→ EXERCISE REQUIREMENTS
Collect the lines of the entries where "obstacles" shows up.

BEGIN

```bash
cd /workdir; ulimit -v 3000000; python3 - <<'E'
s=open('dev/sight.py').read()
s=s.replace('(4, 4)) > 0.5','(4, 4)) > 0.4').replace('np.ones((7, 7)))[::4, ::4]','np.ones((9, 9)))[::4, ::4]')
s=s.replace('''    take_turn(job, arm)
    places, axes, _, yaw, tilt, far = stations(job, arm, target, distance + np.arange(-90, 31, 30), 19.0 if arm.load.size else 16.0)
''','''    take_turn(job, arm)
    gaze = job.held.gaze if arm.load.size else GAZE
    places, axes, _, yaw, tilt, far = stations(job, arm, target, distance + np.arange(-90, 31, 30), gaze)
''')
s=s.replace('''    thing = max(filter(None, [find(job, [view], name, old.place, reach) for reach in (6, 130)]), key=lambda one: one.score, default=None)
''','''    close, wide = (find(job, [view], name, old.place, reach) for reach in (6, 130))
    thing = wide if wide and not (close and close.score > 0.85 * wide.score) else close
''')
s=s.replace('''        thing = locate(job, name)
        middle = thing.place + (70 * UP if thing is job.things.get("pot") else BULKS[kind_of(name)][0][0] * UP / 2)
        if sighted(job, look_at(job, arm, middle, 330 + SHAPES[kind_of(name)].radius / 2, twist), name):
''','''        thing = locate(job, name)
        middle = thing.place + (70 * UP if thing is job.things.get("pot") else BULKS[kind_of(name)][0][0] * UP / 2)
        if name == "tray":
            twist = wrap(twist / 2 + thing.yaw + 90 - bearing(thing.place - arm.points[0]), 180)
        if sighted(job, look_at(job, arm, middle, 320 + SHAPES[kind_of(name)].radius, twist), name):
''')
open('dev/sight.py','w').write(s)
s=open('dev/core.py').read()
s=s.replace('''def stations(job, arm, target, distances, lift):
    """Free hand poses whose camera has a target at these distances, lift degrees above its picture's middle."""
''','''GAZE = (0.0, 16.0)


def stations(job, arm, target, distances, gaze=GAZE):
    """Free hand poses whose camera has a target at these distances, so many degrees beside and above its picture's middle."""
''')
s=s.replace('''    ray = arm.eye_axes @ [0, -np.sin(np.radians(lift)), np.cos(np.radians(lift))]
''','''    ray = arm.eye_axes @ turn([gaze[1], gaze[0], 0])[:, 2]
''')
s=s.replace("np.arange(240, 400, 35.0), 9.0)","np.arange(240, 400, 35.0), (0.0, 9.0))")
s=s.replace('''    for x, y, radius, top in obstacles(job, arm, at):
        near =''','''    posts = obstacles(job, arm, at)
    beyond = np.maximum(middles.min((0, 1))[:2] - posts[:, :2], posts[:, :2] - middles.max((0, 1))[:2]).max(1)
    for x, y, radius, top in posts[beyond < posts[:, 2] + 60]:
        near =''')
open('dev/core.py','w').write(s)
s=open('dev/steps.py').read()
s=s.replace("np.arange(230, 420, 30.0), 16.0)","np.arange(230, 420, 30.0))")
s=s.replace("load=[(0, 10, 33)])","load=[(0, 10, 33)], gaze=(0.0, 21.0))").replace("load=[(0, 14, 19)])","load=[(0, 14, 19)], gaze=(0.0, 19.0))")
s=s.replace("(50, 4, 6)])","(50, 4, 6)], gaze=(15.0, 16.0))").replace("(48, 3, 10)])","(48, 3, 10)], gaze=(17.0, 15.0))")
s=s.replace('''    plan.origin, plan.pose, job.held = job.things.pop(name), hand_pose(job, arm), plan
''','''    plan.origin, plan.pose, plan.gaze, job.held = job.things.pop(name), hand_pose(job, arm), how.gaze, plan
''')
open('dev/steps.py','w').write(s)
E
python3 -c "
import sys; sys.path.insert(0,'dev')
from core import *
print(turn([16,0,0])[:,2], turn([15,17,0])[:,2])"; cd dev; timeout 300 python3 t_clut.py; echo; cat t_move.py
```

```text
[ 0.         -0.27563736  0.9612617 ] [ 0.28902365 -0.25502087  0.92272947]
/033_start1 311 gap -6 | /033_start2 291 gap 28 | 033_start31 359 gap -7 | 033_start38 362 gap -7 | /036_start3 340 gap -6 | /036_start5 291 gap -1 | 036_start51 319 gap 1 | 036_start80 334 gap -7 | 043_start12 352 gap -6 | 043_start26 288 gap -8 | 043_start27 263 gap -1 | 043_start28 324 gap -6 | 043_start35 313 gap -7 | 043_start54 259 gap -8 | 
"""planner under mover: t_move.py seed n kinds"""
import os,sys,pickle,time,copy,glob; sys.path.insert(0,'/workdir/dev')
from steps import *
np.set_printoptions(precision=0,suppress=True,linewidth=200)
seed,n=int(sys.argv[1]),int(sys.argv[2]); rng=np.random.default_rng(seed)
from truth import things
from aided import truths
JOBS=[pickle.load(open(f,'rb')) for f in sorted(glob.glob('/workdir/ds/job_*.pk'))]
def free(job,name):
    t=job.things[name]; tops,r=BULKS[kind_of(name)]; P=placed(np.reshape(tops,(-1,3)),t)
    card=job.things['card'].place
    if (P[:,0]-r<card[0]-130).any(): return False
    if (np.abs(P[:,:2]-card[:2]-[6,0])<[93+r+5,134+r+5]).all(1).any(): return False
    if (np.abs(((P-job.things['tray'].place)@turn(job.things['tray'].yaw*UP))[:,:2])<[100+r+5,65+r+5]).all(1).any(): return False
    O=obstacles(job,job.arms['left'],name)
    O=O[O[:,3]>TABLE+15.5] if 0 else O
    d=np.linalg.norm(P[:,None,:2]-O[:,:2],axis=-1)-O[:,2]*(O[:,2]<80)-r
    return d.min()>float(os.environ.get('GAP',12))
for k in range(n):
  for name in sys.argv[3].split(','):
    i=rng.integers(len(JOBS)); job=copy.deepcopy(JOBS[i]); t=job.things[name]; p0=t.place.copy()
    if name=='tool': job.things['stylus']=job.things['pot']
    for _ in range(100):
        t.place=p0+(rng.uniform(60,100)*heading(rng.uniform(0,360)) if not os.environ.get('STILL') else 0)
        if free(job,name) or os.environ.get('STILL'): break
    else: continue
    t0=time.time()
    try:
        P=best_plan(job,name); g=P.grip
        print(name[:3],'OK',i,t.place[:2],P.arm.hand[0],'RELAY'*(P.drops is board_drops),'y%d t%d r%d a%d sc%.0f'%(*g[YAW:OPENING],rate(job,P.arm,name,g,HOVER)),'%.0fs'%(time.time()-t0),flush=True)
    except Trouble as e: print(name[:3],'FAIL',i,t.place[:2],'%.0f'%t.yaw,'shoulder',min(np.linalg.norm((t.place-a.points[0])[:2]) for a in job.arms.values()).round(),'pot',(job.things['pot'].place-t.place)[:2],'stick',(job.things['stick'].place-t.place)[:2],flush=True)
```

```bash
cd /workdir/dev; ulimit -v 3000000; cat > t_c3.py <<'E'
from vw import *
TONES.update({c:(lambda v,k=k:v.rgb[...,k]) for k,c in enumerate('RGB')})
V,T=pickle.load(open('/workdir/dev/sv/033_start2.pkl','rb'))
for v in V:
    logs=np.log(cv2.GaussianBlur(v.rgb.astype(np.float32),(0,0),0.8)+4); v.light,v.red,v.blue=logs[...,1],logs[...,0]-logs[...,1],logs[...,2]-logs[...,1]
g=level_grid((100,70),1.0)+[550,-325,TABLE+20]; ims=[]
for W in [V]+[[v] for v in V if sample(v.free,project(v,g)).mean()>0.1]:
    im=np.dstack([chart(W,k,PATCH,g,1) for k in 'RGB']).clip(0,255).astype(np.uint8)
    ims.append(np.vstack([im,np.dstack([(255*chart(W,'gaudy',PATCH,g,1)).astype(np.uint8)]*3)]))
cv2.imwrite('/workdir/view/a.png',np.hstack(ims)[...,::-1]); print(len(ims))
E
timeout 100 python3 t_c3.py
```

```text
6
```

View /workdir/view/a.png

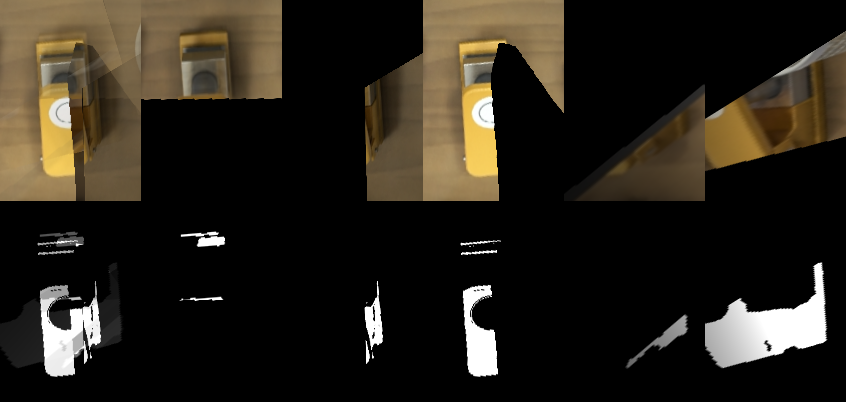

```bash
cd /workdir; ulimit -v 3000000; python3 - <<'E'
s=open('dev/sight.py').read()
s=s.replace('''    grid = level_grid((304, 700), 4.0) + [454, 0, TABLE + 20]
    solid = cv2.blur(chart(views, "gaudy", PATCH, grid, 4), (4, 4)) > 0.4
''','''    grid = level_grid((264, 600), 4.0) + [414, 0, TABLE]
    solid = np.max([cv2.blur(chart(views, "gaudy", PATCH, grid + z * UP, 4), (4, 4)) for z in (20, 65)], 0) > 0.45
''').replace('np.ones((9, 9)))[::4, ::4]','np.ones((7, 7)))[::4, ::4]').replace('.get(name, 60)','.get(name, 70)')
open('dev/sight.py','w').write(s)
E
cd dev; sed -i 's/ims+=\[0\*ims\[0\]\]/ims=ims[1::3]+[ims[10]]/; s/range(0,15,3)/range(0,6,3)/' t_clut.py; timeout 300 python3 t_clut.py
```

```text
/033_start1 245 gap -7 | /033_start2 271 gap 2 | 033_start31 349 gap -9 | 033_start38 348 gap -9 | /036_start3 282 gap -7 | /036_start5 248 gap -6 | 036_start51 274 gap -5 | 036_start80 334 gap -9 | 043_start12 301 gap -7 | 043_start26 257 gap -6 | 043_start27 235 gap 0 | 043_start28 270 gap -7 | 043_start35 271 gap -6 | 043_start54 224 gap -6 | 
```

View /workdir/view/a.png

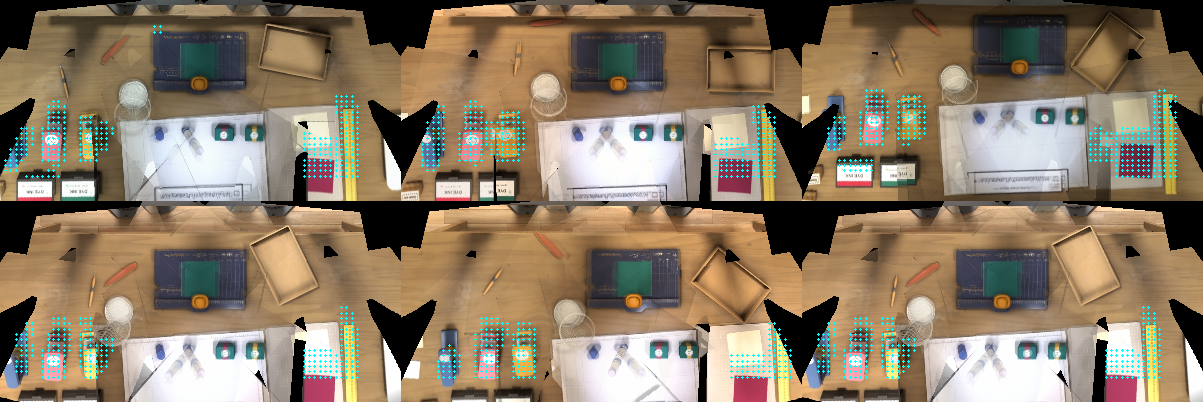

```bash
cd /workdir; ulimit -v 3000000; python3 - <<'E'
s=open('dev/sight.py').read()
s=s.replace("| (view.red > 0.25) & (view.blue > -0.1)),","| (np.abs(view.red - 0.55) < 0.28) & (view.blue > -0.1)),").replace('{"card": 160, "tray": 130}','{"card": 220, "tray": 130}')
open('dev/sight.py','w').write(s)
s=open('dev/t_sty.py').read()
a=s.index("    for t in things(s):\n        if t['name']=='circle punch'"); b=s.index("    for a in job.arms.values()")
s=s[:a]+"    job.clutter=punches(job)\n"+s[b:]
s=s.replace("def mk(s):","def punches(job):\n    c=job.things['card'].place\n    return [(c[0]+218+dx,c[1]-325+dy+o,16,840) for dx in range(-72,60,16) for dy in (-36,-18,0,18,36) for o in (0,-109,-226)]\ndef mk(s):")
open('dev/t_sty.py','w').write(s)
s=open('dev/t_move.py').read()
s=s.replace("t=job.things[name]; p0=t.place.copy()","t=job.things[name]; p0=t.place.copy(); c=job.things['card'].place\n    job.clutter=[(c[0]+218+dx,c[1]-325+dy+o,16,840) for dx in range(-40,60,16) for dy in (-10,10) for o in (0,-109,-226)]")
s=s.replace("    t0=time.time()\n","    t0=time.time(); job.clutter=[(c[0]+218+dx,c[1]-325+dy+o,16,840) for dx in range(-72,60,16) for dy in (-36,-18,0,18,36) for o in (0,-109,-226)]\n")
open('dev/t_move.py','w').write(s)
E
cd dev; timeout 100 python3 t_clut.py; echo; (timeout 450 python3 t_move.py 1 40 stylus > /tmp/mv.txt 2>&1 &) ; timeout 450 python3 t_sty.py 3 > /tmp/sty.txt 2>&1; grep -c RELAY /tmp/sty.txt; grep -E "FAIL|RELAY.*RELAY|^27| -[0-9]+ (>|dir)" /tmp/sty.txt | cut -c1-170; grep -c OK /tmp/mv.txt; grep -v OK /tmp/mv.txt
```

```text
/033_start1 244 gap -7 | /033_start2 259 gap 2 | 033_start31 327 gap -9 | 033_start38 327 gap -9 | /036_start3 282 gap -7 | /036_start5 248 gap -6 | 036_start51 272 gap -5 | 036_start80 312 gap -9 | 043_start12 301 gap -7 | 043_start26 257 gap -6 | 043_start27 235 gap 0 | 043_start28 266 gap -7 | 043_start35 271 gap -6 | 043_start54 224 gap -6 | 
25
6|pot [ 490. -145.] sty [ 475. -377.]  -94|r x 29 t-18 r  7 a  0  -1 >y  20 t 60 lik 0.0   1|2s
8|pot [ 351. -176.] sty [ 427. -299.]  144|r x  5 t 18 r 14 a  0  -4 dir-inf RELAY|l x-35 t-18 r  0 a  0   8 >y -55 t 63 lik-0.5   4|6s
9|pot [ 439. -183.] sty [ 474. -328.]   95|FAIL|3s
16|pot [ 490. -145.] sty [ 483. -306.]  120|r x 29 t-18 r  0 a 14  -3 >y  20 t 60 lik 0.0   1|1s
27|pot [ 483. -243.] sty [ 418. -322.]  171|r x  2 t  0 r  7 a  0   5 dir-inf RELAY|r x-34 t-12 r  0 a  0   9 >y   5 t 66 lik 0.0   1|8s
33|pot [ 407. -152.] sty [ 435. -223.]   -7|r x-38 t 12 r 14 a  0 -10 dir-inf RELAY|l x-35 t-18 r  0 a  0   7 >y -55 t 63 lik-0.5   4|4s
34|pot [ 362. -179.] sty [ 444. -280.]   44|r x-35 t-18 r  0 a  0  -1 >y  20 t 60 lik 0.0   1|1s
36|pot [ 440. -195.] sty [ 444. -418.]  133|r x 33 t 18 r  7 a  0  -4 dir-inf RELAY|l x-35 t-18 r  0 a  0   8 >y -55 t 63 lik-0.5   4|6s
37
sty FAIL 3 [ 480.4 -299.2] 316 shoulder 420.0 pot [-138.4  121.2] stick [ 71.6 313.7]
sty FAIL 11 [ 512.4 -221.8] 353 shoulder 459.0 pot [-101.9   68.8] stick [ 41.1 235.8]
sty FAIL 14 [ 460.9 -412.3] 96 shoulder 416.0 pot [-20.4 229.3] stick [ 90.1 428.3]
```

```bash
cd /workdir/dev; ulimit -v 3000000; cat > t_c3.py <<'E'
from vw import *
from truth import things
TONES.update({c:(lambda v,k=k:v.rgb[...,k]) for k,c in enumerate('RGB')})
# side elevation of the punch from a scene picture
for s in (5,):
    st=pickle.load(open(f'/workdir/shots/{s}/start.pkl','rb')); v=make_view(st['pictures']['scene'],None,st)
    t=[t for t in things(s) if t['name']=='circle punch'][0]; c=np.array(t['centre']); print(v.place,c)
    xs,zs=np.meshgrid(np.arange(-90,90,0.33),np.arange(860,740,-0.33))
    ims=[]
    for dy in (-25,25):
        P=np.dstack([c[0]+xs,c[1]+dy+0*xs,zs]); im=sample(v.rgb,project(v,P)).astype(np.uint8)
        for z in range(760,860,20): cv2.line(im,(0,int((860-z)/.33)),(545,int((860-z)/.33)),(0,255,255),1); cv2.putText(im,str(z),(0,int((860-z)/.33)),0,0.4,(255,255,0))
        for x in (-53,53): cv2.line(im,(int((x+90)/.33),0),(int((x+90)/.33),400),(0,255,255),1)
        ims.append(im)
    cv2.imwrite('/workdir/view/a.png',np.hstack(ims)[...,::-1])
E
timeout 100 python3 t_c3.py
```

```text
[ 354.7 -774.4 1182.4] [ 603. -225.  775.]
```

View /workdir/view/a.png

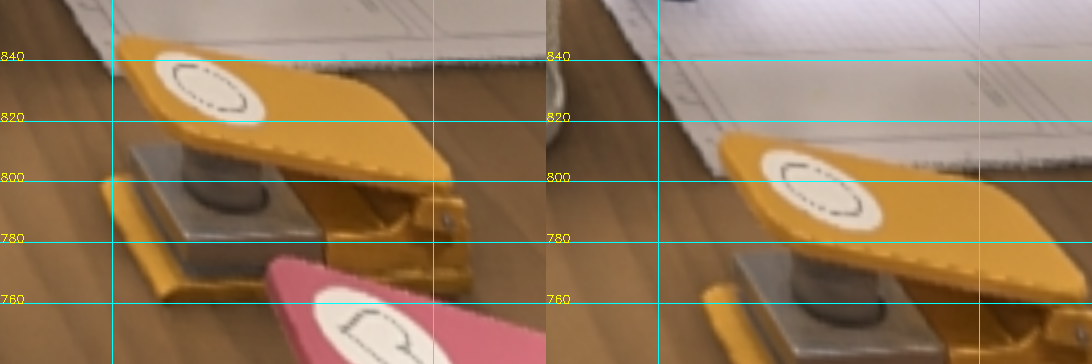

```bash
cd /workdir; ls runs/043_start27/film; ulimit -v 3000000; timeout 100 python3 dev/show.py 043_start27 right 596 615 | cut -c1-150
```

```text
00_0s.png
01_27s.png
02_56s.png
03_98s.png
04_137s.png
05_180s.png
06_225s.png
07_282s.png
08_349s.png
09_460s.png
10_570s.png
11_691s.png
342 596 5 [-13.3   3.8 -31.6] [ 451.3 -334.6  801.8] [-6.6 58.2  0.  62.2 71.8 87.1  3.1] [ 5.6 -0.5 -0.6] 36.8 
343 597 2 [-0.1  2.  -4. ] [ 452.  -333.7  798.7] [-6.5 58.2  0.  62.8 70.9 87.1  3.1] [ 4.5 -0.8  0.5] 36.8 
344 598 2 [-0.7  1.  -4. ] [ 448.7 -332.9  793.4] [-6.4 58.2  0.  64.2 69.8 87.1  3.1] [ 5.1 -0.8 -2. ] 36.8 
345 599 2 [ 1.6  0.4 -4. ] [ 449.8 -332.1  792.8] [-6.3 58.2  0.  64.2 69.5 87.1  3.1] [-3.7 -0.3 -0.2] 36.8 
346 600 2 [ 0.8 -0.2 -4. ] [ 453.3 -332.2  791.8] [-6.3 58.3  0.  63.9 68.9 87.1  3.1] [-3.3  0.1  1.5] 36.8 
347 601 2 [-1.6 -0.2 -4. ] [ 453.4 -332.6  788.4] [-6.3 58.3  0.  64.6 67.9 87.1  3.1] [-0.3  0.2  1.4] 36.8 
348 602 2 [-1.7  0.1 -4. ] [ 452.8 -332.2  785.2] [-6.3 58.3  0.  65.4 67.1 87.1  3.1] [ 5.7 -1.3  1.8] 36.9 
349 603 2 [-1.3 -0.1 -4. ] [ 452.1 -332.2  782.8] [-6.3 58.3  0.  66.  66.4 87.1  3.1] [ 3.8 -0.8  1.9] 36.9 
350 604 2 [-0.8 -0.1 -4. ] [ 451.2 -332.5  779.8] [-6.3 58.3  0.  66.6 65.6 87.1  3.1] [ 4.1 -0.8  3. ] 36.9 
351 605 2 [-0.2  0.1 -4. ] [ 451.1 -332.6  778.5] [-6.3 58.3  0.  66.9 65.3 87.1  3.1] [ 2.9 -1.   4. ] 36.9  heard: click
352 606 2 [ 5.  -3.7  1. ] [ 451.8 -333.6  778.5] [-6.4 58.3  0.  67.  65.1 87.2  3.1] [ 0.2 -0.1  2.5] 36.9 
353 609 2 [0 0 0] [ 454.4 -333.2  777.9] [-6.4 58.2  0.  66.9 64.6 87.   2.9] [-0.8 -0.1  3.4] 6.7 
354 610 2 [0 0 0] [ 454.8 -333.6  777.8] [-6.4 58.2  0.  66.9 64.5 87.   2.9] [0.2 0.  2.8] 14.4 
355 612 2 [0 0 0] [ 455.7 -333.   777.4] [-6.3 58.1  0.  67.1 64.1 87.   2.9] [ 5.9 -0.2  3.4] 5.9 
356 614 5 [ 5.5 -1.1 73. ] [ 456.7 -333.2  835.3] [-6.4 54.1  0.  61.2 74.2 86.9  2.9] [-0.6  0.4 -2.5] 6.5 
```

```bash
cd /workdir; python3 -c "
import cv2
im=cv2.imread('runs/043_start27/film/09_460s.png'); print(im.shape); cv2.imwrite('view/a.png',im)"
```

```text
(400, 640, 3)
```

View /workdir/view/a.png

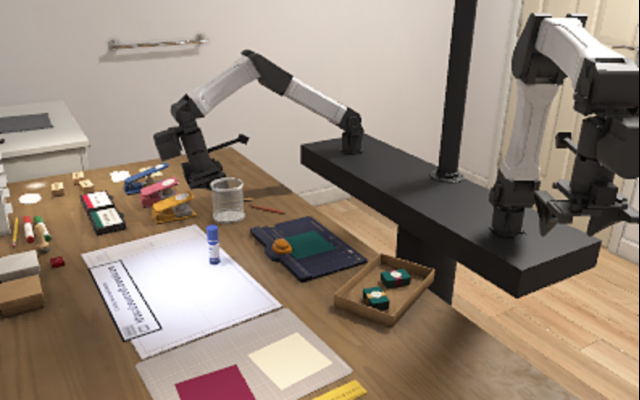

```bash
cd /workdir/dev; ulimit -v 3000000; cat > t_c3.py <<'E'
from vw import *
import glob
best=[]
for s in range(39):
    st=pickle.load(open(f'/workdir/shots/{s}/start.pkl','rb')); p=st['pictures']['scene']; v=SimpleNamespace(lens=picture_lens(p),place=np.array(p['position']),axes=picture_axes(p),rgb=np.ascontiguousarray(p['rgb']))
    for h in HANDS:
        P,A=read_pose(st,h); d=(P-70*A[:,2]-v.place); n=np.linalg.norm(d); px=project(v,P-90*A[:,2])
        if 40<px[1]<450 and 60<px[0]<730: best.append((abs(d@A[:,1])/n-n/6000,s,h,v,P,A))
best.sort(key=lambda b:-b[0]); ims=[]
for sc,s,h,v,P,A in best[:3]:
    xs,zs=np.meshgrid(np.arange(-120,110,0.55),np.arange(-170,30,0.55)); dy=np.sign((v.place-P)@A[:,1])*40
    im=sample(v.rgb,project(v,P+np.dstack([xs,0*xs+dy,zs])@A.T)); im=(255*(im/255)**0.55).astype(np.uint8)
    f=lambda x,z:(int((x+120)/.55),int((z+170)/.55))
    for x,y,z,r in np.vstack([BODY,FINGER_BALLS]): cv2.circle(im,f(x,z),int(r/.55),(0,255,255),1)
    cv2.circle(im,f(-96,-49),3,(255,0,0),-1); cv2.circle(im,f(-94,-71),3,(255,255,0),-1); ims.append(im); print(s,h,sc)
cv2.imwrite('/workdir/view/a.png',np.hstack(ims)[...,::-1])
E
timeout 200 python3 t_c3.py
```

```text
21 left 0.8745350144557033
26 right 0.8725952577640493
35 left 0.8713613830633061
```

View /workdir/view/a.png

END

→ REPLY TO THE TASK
s=s.replace('''    for x, y, radius, top in obstacles(job, arm, at):
        near =''','''    posts = obstacles(job, arm, at)
    O=obstacles(job,job.arms['left'],name)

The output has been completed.